В коридор он едва ли не выбежал: тактическое отступление, быстрым шагом с поля боя, не глядя назад и по возможности максимально быстро и точно просчитывая возможные варианты развития событий.
Лефевр здесь, а это значит, что сроки его пребывания в этой очаровательной хрустально-напыщенной яблочной ловушке нужно сокращать ещё сильней, и вообще бежать желательно прямо…сейчас.
Интересно, если прижаться спиной к стене, его можно принять за её продолжение или предмет мебели? Не самый изящный, конечно, но не бросающийся в глаза, и неплохо вписывающийся в общую картину банкета.
Не слишком ли странно – постоянно держать руки в карманах? Как и излишнее молчание, это жест того, кому есть, что скрывать, но объявляться в подобной ситуации без накладок было бы сущим безумием, которого не смогла бы оправдать даже конспирация.
Коридор равнодушно молчал плоскостью стен; опасный и праздный шум банкетной суеты остался за плотно закрытыми дверьми вместе с Лефевром, Торрегросой и прочими акулами этого маленького прудика, в который он без защиты, страха и упрёка нынче сунулся, в очередной раз оправдывая свои безумства удобной формулировкой «ради Наудай».
Наудай, положим, нашёл бы способ связаться со своим шпионом иначе как извечно-простым физическим способом, но…
Тысяча и одно «но».
Зачем же упускать возможность лезть в самое пекло?
Лишний раз презрительно расхохотаться в лицо опасности, которая была так близко, но в очередной раз не сумела царапнуть острыми, аки бритва, когтями по незащищённому телу.
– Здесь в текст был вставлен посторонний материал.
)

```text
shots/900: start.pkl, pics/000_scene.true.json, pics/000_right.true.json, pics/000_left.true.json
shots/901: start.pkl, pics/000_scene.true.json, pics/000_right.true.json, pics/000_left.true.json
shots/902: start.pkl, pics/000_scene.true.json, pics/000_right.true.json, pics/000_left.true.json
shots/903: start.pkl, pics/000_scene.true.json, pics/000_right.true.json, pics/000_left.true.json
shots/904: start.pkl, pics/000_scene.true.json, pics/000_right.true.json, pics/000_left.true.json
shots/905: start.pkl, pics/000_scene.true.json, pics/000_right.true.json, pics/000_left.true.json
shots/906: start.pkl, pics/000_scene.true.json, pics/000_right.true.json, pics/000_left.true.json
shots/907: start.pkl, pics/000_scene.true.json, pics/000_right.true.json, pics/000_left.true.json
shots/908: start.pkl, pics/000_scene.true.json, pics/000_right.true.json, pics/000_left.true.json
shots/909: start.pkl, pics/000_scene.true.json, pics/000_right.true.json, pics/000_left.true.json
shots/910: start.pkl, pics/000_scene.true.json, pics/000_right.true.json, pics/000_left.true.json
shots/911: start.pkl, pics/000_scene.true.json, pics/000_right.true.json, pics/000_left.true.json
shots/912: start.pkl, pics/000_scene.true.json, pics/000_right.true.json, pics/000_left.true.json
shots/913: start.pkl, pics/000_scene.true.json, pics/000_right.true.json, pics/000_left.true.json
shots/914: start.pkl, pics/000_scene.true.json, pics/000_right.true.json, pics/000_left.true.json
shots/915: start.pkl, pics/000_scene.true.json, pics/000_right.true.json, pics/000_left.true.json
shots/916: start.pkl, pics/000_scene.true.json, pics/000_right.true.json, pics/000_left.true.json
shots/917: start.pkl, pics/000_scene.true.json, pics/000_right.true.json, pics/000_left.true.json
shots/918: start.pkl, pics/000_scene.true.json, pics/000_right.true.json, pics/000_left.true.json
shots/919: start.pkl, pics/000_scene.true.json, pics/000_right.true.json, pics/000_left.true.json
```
Кто-то скажет, не хватает адреналина.
Кто-то скажет, жить надоело.
Кто-то будет прав, кто-то не очень, кто-то совсем не.
Но, в конце-то концов, какая разница, что подумают люди?
Их сейчас там полна коробочка, верных цепных псов гигантской корпорации, в серых костюмах и со значками фунтов вместо глаз, не видящих дальше собственного носа.
Так и хотелось крикнуть во весь голос, мол, смотрите, я здесь, я, весп, в двух шагах от вашего хвалёного Легата хвалёного Ориджин, и будь у меня на то желание, весь начищенный до блеска пол этого красивого зала был бы уже давно залит ярко-алой человеческой кровью, потому что будь ты хоть глава террористов, хоть беглец и бродяга, если в тебя стреляют, ты умираешь.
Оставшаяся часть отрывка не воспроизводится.